On the other hand, volunteers who showed high confidence in memories that turned out to be false exhibited increased activity in the impressionistic FPN. The people drawing from this area of the brain recalled the gist or general idea of the event, and while they felt confident about their memories, they were often mistaken, since they could not recall the details of the memory.

These findings, coupled with the findings of other studies, can help explain what happens to the human brain as it ages, Cabeza said.

“Specific memories don’t last forever, but what ends up lasting are not specific details, but more general or global impressions,” Cabeza said. “Past studies have shown that as normal brains age, they tend to lose the ability to recollect specifics faster than they lose the ability recall impressions.

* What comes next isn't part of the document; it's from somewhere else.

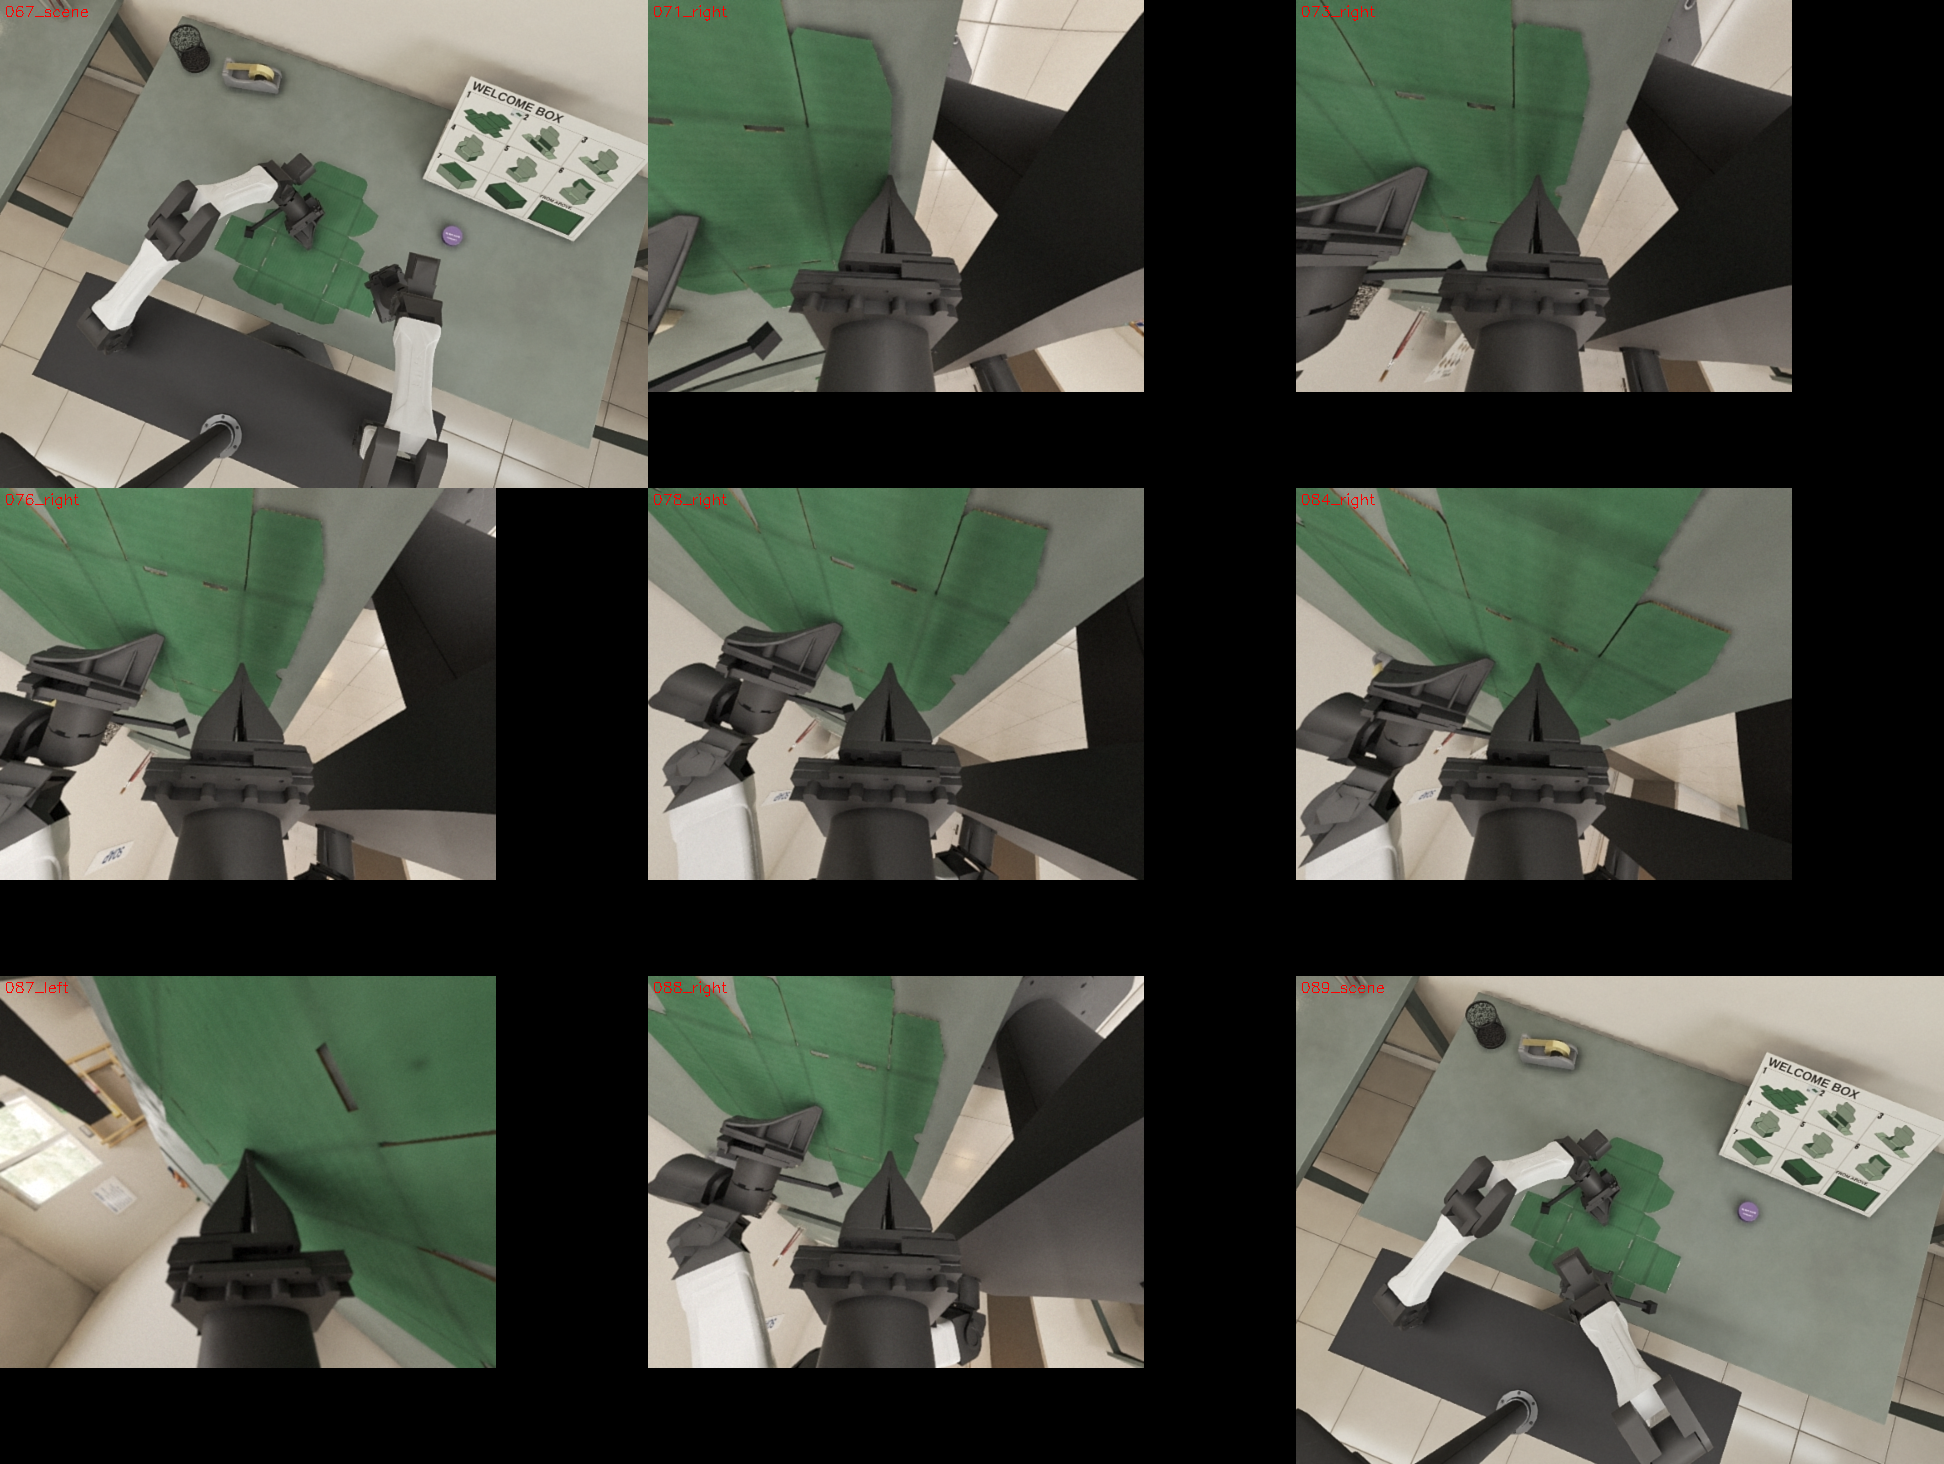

However, patients with Alzheimer’s disease tend to lose both types of memories equally, which may prove to be a tool for early diagnosis.”

###

Cabeza’s colleague for this research was Hongkeun Kim at Daegu University in South Korea. The research was supported by the National Institutes of Health and Daegu University.

Contact: Richard Merritt
Merri006@mc.duke.edu
919-684-4148
Duke University Medical Center (http://www.dukemednews.org)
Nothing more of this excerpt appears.